Diffusion and Concentration Gradients

The direction of the passage of particles through the channel is also dependent on concentration gradients. A concentration gradient exists whenever a concentrated solution is in contact with a less concentrated solution. Because the solutions are in contact, particles may flow between the two solutions (or between two regions of the same solution) by the process known as diffusion. Diffusion is a term used to describe the mixing of two different substances that are placed in contact. The substances may be gases, liquids, or solids. Diffusion is the migrating by random motion of these different particles. Although particles move in every direction, there is a net flow from the more concentrated solution to the less concentrated solution ("down the concentration gradient").
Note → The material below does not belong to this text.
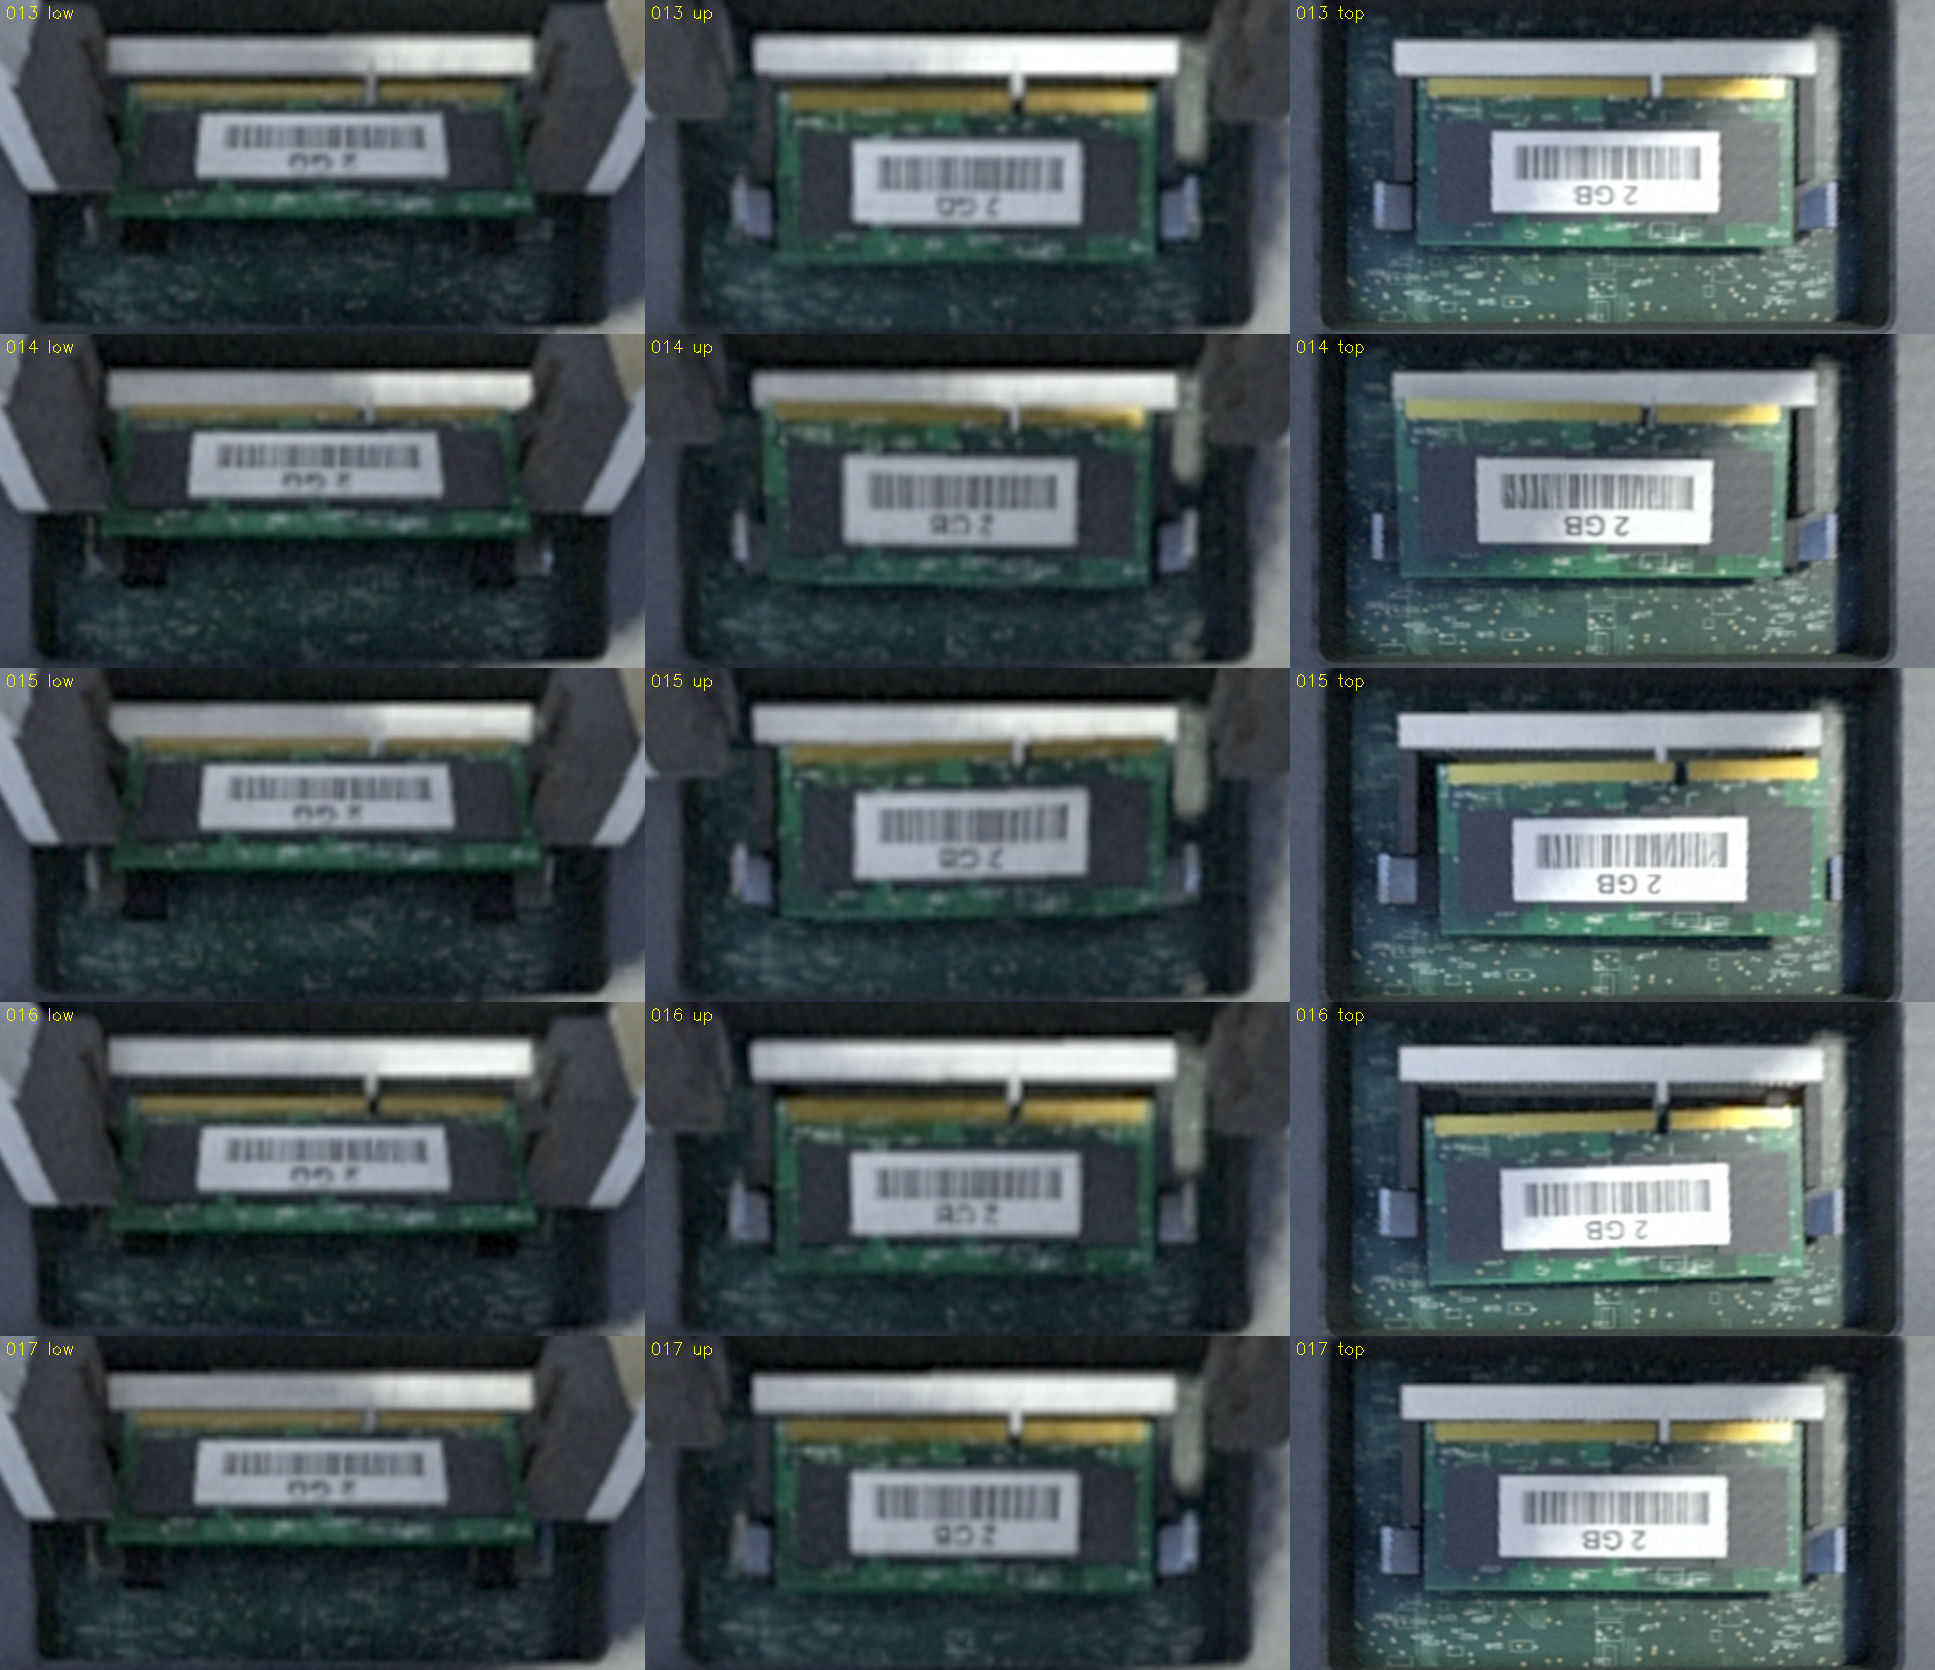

As the number of particles in the more concentrated solution diminishes and the number of particles in the less concentrated increases, the difference in concentration between the two solutions decreases. Hence, the concentration gradient is said to get smaller (Movie 1). All else being equal, the concentrations of the solutions change more rapidly when the difference in their concentrations is greater. This diffusion process continues until the concentrations of the two solutions are equal. This state is known as dynamic equilibrium. When the two solutions are in dynamic equilibrium, particles continue to move between the two solutions, but there is no net flow in any one direction, i.e., the concentrations do not change.

equillibrium

Figure 6

The graph at the top of this figure plots the time course of the changes in concentration that occur after a solution (A) with a 1.0 M concentration of some particle is placed in contact (via a semipermeable membrane) with another solution with a 0.0 M concentration of the particle. The blue line represents the concentration of the particle in solution A, and the magenta line represents the concentration of the particle in solution B. Over time, the concentrations become equal and no longer change; at this point, the solutions are said to be in dynamic equilibrium.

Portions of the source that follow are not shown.